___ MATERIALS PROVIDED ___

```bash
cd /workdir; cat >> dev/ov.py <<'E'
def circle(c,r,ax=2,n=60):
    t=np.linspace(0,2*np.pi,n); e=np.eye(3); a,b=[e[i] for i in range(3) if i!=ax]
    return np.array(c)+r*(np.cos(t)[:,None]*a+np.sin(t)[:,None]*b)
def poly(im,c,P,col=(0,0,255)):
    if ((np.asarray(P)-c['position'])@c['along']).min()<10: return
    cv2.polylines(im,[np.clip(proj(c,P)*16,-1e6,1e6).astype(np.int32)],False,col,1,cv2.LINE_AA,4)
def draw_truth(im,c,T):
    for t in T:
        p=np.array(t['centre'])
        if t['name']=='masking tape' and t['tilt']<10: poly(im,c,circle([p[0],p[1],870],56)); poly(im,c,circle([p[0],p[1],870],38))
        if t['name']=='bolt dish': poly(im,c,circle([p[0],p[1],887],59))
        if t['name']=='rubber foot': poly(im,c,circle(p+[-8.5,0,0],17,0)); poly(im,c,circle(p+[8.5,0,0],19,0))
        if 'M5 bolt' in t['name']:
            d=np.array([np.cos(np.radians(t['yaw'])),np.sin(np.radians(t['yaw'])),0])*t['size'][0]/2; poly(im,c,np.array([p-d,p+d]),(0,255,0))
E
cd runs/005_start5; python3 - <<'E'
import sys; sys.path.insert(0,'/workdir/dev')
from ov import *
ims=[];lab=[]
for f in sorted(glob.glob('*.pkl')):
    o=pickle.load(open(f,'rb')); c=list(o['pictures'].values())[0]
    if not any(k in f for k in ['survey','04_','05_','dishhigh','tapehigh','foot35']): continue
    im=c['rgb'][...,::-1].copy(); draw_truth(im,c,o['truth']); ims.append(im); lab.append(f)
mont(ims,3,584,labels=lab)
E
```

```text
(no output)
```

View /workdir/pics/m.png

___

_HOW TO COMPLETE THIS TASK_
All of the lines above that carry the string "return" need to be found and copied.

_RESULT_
    return np.array(c)+r*(np.cos(t)[:,None]*a+np.sin(t)[:,None]*b)
    if ((np.asarray(P)-c['position'])@c['along']).min()<10: return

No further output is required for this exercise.